Quinta-feira, 25 de fevereiro de 2010
Tecidos com proteção ultravioleta são opções para o forte verão
No ano em que a incidência de raios UV (ultravioleta) do verão atinge níveis extremos em várias regiões do país, nada mais adequado que apresentar à população mais uma forma de prevenção contra os raios solares: os tecidos com proteção UV. Eles ganham cada vez mais espaço no mundo e têm sido usadas para diminuir o desconforto e proteger a pele da radiação.
As peças de vestuário com proteção UV são feitas com tecidos especiais que realmente são eficazes contra os raios. Segundo a dermatologista Selma Cernea, coordenadora da Campanha Nacional de Prevenção do Câncer de Pele, da Sociedade Brasileira de Dermatologia, eles têm em sua tecelagem a adição de produtos fotoprotetores e, até onde mostram os estudos, realmente funcionam como uma barreira ao sol, como mostra a ilustração abaixo.
Atualmente, esses tecidos são encontrados no mercado em dois formatos. O primeiro possui a proteção em sua estrutura, pois é feito com fios especiais, à base de dióxido de titânio, e o outro tipo é um tecido comum, mas que recebe um acréscimo que funciona como uma camada absorvente de raios UV. Segundo a indústria, em alguns casos, a proteção do segundo tecido dura apenas um número determinado de lavagens.
O fator de proteção das roupas é determinado pelo FPU (Fator de Proteção Ultravioleta), certificação cedida pela Agência Australiana de Proteção à Radiação e Segurança Nuclear, a Arpansa. O país é pioneiro na fabricação desses tecidos em função da alta incidência de raios em seu território, além da predominância de pessoas com pele clara em sua população.
Brasil
Hoje, o país já conta com algumas empresas que oferecem esse tipo de serviço ao consumidor. A UV Line, pioneira no segmento na América Latina, oferece peças para mulheres, homens e crianças com fator de proteção em torno de FPU 50+ da Arpansa. A Ballyhoo, também atuante no Brasil, produz uma linha mais esportiva e garante a proteção de FPU 30+.

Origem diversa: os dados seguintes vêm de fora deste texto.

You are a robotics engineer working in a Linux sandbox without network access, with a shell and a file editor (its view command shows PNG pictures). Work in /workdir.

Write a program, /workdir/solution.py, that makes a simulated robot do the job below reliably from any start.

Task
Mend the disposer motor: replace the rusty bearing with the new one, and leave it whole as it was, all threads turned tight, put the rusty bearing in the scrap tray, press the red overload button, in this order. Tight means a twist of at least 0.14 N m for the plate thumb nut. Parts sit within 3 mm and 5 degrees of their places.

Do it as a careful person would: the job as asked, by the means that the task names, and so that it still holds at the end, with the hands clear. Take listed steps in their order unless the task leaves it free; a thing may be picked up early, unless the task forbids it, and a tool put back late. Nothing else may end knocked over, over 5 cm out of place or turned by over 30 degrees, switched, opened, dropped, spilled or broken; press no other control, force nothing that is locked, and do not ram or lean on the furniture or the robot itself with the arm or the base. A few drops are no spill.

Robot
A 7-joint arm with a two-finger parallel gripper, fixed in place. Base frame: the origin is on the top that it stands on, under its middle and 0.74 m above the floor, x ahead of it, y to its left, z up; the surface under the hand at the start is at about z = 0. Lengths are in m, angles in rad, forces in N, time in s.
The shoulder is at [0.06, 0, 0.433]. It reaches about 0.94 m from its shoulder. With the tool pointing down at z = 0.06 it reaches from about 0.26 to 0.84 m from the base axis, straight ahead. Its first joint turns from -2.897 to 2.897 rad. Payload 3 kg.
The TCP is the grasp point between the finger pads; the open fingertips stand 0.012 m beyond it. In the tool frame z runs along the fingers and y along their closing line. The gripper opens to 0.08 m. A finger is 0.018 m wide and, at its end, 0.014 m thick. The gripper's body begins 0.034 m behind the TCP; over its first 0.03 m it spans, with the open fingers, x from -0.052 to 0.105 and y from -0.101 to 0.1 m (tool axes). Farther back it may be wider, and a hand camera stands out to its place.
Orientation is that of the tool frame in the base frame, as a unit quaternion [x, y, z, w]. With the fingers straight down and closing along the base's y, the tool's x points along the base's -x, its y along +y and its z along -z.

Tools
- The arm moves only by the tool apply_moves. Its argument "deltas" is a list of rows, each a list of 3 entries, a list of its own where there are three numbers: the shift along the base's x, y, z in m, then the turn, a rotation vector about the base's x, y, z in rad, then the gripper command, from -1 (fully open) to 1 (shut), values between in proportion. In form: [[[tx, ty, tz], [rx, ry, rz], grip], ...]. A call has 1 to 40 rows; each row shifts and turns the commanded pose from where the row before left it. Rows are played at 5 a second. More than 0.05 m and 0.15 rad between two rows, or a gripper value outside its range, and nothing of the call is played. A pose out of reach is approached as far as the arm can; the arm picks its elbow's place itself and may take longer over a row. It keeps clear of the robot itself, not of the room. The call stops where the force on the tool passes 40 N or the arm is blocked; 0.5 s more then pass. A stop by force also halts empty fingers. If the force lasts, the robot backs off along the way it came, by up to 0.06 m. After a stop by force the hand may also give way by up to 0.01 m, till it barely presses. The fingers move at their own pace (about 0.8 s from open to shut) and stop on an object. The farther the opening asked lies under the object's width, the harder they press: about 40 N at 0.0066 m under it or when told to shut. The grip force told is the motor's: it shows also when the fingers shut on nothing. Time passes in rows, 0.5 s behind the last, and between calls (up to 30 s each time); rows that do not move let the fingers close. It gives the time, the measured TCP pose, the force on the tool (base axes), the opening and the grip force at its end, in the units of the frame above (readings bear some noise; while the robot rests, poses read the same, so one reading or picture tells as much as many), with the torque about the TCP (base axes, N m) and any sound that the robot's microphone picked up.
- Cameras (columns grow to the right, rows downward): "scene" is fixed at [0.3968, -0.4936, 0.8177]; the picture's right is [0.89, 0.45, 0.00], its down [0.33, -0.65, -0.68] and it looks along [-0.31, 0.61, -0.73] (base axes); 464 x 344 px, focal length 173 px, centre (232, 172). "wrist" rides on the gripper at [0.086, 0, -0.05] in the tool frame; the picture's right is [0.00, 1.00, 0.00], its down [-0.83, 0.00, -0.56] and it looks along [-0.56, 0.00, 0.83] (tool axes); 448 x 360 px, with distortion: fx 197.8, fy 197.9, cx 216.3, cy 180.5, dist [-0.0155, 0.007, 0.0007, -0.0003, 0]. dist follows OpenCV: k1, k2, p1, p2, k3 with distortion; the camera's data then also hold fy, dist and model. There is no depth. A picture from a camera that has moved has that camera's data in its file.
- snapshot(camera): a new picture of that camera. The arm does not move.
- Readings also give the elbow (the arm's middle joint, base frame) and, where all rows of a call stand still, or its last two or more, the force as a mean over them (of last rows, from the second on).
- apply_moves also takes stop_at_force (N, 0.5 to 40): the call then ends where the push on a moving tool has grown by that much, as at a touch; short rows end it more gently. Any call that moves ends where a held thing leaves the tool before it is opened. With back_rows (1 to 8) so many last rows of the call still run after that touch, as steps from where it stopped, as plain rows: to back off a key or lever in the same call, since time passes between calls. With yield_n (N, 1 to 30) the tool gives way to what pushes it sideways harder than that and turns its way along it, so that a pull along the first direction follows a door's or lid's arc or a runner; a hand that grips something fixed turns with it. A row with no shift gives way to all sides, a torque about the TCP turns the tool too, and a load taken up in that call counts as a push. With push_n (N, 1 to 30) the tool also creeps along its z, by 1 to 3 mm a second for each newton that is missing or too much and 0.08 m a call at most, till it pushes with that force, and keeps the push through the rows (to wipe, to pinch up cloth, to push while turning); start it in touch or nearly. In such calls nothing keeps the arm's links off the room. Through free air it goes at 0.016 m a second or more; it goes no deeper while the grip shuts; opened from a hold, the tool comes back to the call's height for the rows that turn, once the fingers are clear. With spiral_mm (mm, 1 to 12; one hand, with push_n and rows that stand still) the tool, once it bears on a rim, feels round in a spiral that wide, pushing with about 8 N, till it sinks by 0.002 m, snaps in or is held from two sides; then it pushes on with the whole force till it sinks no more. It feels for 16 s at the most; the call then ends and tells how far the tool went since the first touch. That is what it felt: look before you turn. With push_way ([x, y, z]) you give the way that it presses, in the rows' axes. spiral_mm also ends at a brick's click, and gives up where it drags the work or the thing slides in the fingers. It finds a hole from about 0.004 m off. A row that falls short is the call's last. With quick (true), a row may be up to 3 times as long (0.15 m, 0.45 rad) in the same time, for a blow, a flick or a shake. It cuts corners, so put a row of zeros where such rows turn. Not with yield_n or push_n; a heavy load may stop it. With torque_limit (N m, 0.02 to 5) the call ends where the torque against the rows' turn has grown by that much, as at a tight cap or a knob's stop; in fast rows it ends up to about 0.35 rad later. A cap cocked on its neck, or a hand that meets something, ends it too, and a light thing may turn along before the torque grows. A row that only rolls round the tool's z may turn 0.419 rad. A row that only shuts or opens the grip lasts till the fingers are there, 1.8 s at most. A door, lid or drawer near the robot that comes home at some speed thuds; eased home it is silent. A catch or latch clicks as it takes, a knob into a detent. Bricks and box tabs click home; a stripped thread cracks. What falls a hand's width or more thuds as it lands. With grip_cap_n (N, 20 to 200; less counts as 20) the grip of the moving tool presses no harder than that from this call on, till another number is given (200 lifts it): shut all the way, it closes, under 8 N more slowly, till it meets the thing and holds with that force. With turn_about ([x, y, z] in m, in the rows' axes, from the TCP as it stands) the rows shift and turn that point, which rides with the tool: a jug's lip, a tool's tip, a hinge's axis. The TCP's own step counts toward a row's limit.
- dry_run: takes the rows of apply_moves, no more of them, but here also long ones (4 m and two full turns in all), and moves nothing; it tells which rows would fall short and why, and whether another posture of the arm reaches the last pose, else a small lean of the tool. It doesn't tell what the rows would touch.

No entanto, a pouca divulgação e dificuldade de acesso e preço às peças ainda é tido como empecilho para a disseminação dos tecidos protetores. Por essa razão, a dermatologista do Centro Médico Figueiredo, Patrícia Gomes, diz que, normalmente, eles são recomendados às crianças com menos de seis meses – que devem evitar o filtro solar por causa de alergias -, aos idosos e àqueles que fazem exercício ao ar livre e possuem algum risco ou doenças de pele.
Aos que gostaram da proteção, lembramos que nenhum produto – seja filtro ou tecido – faz milagre. Os velhos bonés, óculos escuros e até mesmo a sombrinha devem ser acessórios complementares e indispensáveis aos que se expõem ao sol diariamente, viu?